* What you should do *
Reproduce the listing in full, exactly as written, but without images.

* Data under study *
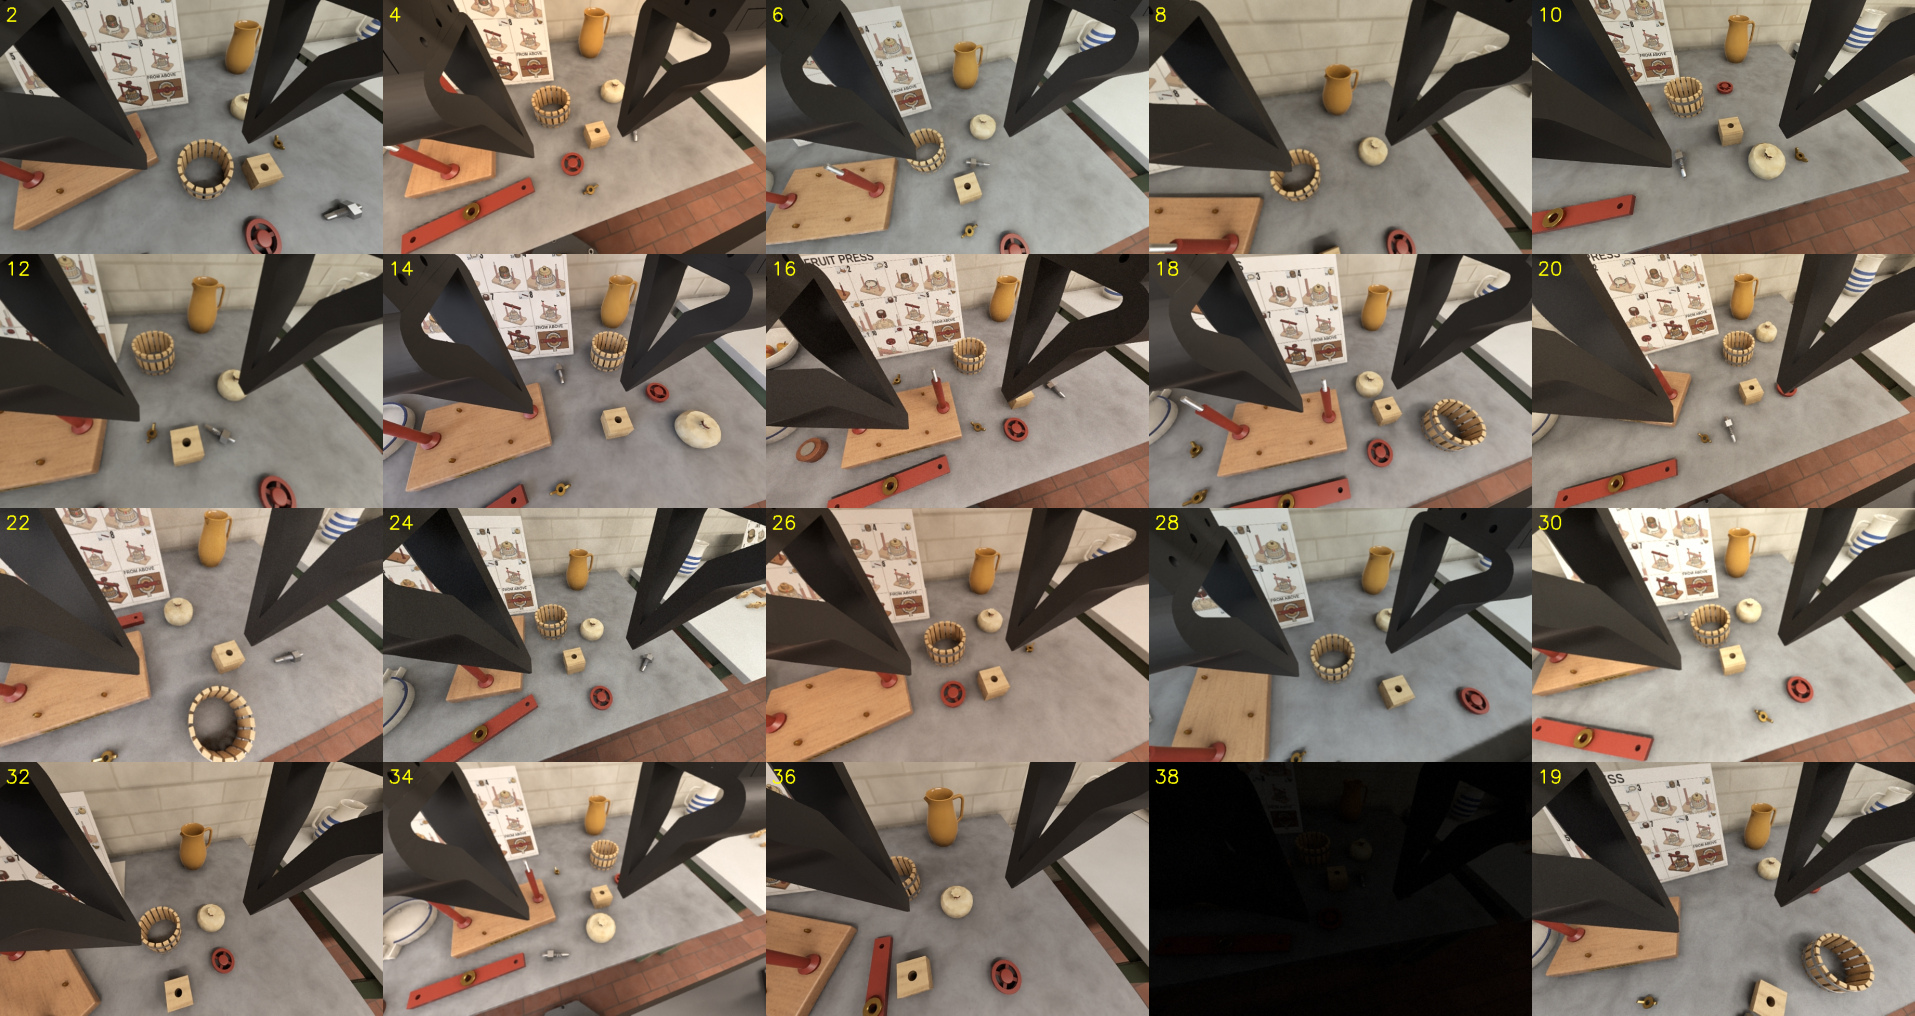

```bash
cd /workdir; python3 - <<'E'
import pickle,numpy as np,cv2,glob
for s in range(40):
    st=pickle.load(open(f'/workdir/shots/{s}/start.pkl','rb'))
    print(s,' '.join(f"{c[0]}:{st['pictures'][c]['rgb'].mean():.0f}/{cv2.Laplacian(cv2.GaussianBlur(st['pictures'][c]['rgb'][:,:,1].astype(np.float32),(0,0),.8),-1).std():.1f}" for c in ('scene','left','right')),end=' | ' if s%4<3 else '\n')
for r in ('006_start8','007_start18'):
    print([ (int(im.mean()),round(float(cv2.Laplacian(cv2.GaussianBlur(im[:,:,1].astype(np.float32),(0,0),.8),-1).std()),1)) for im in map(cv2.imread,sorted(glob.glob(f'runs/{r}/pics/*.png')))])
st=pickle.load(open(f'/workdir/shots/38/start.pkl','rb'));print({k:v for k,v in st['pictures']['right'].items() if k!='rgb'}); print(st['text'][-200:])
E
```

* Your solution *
```bash
cd /workdir; python3 - <<'E'
import pickle,numpy as np,cv2,glob
for s in range(40):
    st=pickle.load(open(f'/workdir/shots/{s}/start.pkl','rb'))
    print(s,' '.join(f"{c[0]}:{st['pictures'][c]['rgb'].mean():.0f}/{cv2.Laplacian(cv2.GaussianBlur(st['pictures'][c]['rgb'][:,:,1].astype(np.float32),(0,0),.8),-1).std():.1f}" for c in ('scene','left','right')),end=' | ' if s%4<3 else '\n')
for r in ('006_start8','007_start18'):
    print([ (int(im.mean()),round(float(cv2.Laplacian(cv2.GaussianBlur(im[:,:,1].astype(np.float32),(0,0),.8),-1).std()),1)) for im in map(cv2.imread,sorted(glob.glob(f'runs/{r}/pics/*.png')))])
st=pickle.load(open(f'/workdir/shots/38/start.pkl','rb'));print({k:v for k,v in st['pictures']['right'].items() if k!='rgb'}); print(st['text'][-200:])
E
```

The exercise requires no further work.